As 114 mulheres-espelho de Abbas Kiarostami
O realizador filmou 113 actrizes iranianas e uma francesa a olharem para um espectáculo.
E fez do rosto delas o espelho dos espectadores do seu filme, o fabuloso Shirin
a Douglas Gordon, "artista visual", membro do júri do concurso desta edição, descreveu assim a sua experiência de ver um filme (ele, que vem de fora do cinema): "É como uma série de pequenas explosões que se dão naquela caixa negra, e do que se trata depois de apanhar os pedaços" e cumprir com eles uma certa ordem. A definição de Gordon incrivelmente romântica é justa para descrever aquilo por que estamos a passar: que ainda estamos a ordenar os pedaços das pequenas explosões que se deram durante a projecção de Shirin, o filme, radicalmente romântico, de Abbas Kiarostami (exibido fora de competição). Radicalmente romântico e, por que não dizê-lo, mais próximo do mundo de onde vem Douglas Gordon, "artista visual", do que do clássico mundo do cinema. Se é que isso ainda existe.
Podemos começar por aqui ao tentar dar ordem a estes pedaços: para o cineasta iraniano, não há nenhuma forma de espectáculo sem público; mesmo no futebol, ele interessa-se mais pela reacção dos espectadores do que pela partida dentro do campo. Gosta de ver as pessoas a verem, isso, voyeurismo assumido, o que não é novidade para quem conheça a obra do iraniano. Em Shirin, há 114 espectadores - correcção: 114 espectadoras - encontrados entre actrizes iranianas de várias gerações (com a intromissão no meio delas de uma actriz europeia, Juliette Binoche). Kiarostami sentou-as numa sala de espectáculos, observou-as, durante hora e meia: os rostos delas enquanto elas reagiam ao que se passava fora de campo, num palco, onde era representado um poema persa do século XII, A História de Khosrow e Shirim, sobre os amores de uma princesa arménia pelo rei da Pérsia e sobre o triângulo amoroso que se forma quando Shirin conhece Farhad.
Império do feminino
Shirin: hora e meia de dramas, traições e império do feminino apenas com rostos de actrizes e as vozes que lêem o texto, procedimento quase tão minimal como o de Branca de Neve, de João César Monteiro, que também foi visto aqui em Veneza e que fez igualmente muitos espectadores desistirem da experiência. Os que se deixaram subjugar ficaram frente a uma caixa de ressonância onde a fantasia e a nossa memória de espectadores daquelas espectadoras foi alimentada, excitada.
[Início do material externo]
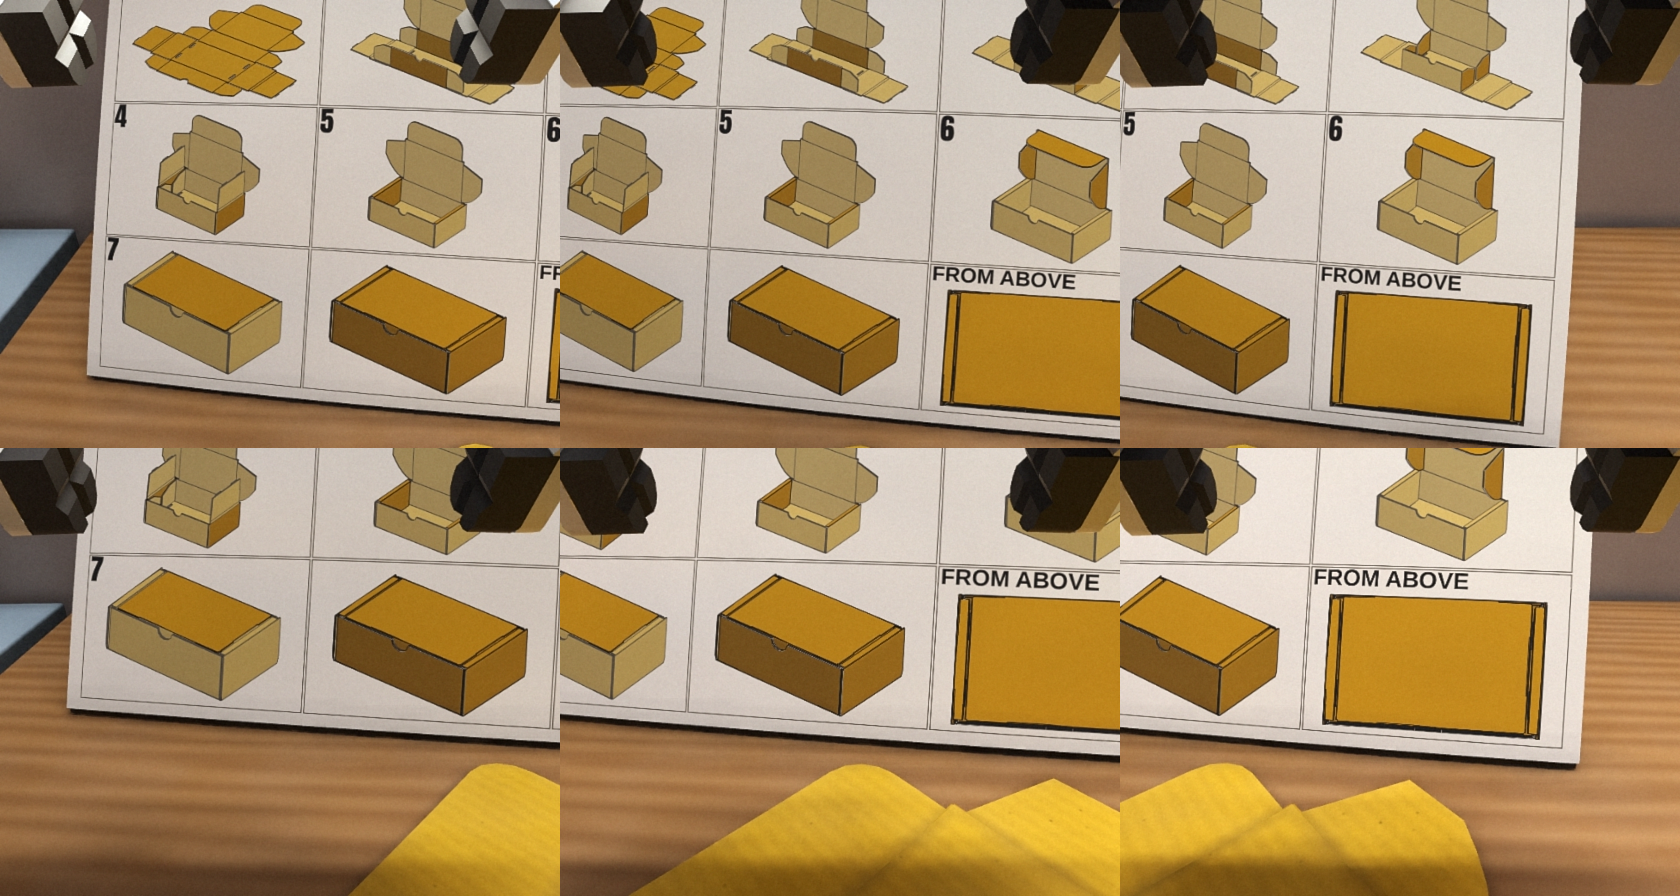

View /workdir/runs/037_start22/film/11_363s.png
Mas todos juntos e todos sozinhos: como diz Abbas Kiarostami, "entramos juntos numa sala de cinema, mas cada um vê o filme sozinho". E, como sempre em Kisarostami, várias camadas a sobreporem-se, textura vertiginosa para além da aparente simplicidade do que se vê (mesmo a proximidade da obra inicial do realizador ao "neo-realismo" italiano escondia algo que se foi revelando: construções em mise en abime, trabalho perverso com os actores, sobretudo com actores que não eram actores, consciência muito aguda das transferências que se dão numa sala de cinema).
Filmado em alta definição, Shirin faz várias coisas de uma vez só: homenageia actrizes - toda uma história do cinema iraniano que Kiarostami passa em revista; pinta o seu retrato de senhora (multiplicado por 114); expõe em primeiro plano a mulher iraniana, dá-lhe protagonismo, pathos, faz os homens subjugarem-se à volta dela (os homens são figurantes na sala de espectáculos que conseguimos descobrir atrás dos rostos das actrizes); mergulha-nos na emoção e, simultaneamente, tira-nos dela para termos consciência dos mecanismos que utilizamos. Mas como é que fez? O que é que aquelas 114 actrizes viam enquanto choravam, riam, sorriam, desviavam o olhar?
Nada. Isso mesmo, nada.
"As actrizes não estavam a ver nada. Tinham apenas uma indicação numa folha, com três pontos marcados para onde deviam olhar", explicou ontem Kiarostami e esperávamos mesmo uma explicação destas. "Cada uma teve direito a cinco minutos", continuou (Binoche estava de férias em Teerão e aceitou participar). "Pedi-lhes que se lembrassem de algum filme que tivessem visto, ou que pensassem em algum momento de alegria, de tristeza, que fizessem a sua própria viagem emocional. Cada uma pensou, fez o seu trabalho de memória. Foi isso que filmámos. Só depois é que juntámos o texto, a história que se ouve declamada em som, e fizemos a montagem. Esse processo de montagem durou seis meses. Como são actrizes, pode-se pensar que elas estão a interpretar emoções. Mas o que me interessou, e foram esses pedaços que escolhi montar, foram os momentos privados de cada uma delas, a viagem pessoal de cada uma, foi esse o fascínio para mim."